Wasp – значит «оса».
Я отхожу в сторону, в тень. Освобождаю дорогу
полицейским. Вынужденные иметь дело с мертвым васпой, они не
захотят столкнуться еще и с васпой живым. Я буду им
противен: сутулый, белобрысый тип с небритой рожей и выбитым
левым глазом, скрытым повязкой. Лейтенант косится и морщит лоб.
Вспоминает, где видел меня раньше. Возможно, видел. В
столице я не впервые. Три года назад меня привезли из Дара в
качестве подопытного образца. Теперь васпов признали членами
общества и дали второй шанс. И хотя я не единственный, кто
принял новые идеалы и боролся за них, меня по-прежнему
считают лидером роя. Это накладывает определенные
обязательства вроде опознания тела. Но лейтенант не спрашивает
моего мнения. А лучше бы спросил. Тогда я ответил бы, что не
верю в самоубийство Пола.
Думаю, кто-то убил его.
…я чувствую запах, его не спутать ни
с чем. Копоть и кровь. Ими пропитался воздух и кожа. В мареве
фигура женщины нечеткая, как карандашный набросок.

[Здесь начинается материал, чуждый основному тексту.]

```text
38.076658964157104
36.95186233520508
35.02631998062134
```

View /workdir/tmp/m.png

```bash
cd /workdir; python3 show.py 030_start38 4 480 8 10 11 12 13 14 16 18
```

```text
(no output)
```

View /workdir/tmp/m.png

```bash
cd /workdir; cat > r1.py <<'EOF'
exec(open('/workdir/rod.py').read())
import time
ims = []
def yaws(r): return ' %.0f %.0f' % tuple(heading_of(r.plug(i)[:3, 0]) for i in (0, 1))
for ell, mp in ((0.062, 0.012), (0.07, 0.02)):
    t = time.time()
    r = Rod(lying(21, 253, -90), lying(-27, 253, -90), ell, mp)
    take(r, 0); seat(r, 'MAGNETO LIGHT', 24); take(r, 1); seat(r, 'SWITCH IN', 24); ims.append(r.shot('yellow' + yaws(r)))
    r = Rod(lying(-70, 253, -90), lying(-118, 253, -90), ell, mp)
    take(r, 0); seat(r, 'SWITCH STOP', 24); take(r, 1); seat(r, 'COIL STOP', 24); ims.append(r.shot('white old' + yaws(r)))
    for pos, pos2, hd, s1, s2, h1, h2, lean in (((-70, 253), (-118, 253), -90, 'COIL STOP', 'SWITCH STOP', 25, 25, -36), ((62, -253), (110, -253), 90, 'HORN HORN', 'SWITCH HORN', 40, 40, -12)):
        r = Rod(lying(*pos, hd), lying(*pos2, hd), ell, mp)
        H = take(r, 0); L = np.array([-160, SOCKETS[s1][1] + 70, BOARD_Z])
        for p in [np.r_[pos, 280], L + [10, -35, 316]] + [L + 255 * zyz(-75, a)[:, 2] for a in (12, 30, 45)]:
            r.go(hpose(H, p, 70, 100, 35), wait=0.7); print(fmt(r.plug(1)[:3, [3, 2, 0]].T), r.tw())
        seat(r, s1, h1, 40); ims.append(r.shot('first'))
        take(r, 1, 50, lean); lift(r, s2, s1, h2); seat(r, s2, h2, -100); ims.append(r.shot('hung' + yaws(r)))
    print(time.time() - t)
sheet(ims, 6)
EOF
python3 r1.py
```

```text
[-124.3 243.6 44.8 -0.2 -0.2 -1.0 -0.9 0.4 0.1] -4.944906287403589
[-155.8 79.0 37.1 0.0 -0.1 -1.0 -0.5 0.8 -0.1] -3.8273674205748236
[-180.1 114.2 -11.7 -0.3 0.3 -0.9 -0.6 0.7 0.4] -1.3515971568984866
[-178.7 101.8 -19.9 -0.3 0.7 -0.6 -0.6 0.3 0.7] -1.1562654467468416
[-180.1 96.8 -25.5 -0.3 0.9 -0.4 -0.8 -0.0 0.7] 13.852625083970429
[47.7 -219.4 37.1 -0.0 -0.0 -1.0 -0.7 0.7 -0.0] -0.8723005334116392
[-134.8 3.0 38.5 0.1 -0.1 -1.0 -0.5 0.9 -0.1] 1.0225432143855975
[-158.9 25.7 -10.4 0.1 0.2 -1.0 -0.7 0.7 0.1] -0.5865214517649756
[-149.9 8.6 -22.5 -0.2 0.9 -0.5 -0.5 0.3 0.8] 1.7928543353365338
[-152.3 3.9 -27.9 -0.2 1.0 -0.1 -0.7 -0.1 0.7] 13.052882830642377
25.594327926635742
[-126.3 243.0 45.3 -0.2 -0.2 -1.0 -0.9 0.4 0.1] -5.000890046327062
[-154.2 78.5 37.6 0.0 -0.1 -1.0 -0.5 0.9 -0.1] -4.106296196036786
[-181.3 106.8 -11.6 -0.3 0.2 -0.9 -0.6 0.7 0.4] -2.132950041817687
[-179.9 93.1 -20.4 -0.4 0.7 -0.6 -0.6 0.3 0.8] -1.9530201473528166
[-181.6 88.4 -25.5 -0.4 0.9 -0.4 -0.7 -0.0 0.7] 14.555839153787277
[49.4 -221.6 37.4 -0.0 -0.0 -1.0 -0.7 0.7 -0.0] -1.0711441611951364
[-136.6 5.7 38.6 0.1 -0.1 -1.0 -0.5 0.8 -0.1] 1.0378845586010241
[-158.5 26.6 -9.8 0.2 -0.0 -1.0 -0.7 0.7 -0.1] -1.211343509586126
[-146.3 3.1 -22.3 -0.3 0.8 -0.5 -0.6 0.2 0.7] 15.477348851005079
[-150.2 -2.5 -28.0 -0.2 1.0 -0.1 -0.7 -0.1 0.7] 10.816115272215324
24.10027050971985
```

– Господин, пощадите! Не оставляйте
ребенка без матери!
Женщина ползет, ломает ногти о доски
пола. Я вижу себя со стороны – сгорбленную фигуру, подсвеченную
пожаром. Лицо безэмоционально и мертво, как глиняная маска.
– Где… неофит?
Одеревенелый после долгого молчания
язык слушается с трудом. И жутко, что этот глухой голос тоже
принадлежит мне.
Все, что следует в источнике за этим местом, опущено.